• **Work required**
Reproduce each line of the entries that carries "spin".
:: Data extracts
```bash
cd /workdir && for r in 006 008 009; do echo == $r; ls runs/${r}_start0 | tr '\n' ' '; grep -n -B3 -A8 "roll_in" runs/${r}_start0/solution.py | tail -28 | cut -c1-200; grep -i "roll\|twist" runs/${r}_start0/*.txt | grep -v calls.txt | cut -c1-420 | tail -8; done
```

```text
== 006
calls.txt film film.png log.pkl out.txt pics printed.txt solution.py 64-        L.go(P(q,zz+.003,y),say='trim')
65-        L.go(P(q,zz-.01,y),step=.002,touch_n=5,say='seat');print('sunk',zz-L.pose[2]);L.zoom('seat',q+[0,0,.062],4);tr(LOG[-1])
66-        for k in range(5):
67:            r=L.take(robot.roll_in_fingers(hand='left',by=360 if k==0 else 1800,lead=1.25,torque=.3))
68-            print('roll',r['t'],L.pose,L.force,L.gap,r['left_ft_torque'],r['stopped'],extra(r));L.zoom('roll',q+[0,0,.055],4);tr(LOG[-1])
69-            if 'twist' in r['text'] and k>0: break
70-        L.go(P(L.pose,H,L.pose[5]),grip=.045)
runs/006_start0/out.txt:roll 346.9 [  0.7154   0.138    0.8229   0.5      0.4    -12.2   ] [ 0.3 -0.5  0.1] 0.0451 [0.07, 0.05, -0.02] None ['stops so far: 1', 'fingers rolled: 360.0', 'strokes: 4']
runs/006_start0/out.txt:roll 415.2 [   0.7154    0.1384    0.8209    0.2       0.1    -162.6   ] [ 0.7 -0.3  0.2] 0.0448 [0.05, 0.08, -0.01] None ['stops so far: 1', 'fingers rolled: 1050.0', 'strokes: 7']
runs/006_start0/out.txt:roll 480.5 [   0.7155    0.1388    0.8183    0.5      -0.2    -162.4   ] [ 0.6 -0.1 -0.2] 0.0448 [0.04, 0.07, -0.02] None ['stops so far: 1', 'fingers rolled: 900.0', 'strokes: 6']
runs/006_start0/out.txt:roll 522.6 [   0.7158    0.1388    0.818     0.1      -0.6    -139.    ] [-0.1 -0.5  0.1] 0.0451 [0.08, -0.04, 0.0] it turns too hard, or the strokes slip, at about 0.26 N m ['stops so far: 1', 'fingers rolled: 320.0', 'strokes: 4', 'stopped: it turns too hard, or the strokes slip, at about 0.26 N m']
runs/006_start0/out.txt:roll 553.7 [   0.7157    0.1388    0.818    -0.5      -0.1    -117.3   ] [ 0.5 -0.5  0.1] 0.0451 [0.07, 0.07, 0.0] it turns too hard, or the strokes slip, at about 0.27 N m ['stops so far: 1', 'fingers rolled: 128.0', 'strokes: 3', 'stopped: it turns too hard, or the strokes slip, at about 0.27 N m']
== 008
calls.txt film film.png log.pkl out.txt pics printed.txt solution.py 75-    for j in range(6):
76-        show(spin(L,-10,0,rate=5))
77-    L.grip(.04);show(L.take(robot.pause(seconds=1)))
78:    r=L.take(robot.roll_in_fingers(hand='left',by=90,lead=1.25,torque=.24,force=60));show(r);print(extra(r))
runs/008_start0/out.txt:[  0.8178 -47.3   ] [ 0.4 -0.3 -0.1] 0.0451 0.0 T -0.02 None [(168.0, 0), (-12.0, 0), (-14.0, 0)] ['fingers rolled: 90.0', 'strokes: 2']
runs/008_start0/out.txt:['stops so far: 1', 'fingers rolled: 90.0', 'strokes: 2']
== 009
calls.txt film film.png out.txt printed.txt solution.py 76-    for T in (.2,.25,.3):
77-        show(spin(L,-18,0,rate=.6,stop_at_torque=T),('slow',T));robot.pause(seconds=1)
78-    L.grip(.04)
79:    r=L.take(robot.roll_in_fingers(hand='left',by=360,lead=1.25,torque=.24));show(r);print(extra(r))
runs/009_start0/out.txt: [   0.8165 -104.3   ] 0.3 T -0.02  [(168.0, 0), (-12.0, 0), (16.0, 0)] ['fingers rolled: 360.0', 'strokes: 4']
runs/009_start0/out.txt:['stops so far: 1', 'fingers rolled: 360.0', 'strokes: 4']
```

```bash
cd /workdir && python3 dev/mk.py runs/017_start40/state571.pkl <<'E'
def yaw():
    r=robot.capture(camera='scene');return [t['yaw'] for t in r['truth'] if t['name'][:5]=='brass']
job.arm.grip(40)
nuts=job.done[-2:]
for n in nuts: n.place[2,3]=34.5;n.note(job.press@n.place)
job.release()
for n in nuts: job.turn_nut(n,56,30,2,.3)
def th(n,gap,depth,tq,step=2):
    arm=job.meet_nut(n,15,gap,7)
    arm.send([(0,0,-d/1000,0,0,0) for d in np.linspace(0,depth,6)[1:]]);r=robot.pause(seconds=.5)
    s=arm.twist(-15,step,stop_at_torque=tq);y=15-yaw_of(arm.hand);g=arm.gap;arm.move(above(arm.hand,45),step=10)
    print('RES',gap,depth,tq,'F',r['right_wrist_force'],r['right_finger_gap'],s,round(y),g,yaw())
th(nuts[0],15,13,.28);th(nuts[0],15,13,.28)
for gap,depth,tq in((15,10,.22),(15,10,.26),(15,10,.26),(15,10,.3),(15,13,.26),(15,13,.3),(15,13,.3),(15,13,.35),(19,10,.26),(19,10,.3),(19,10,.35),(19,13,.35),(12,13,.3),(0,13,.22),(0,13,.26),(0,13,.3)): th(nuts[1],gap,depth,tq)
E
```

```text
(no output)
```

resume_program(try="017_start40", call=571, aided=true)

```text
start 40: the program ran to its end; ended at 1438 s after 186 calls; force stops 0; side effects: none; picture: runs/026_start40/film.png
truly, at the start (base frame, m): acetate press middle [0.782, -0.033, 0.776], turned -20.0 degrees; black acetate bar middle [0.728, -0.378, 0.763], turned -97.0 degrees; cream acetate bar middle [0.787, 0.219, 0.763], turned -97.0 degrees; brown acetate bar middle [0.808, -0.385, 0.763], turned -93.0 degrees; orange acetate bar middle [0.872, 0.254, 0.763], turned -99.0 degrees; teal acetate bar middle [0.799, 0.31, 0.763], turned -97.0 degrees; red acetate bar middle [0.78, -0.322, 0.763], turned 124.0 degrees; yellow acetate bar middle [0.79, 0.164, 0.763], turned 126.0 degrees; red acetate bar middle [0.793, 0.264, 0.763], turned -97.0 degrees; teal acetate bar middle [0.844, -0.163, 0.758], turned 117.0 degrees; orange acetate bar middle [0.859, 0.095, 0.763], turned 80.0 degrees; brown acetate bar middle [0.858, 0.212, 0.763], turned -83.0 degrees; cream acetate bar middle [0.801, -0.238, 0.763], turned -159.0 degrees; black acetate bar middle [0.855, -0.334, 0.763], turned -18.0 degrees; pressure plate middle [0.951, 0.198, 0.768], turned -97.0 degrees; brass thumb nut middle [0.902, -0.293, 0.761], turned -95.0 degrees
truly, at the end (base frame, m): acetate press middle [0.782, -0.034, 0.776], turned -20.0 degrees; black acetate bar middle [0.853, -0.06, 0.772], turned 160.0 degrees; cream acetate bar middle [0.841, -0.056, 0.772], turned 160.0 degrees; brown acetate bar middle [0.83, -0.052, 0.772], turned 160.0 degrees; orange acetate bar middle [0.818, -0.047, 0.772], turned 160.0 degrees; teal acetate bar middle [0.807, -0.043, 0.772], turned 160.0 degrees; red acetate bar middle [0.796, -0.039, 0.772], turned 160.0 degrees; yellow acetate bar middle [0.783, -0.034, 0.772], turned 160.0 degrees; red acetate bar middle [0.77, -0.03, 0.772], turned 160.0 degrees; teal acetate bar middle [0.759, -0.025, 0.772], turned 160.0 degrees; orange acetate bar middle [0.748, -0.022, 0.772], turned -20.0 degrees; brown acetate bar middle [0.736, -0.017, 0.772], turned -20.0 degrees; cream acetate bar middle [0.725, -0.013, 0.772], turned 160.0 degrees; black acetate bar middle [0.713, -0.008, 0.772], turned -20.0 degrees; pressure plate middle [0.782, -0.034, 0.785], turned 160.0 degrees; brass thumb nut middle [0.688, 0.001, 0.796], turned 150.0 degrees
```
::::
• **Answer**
76-        show(spin(L,-10,0,rate=5))
77-        show(spin(L,-18,0,rate=.6,stop_at_torque=T),('slow',T));robot.pause(seconds=1)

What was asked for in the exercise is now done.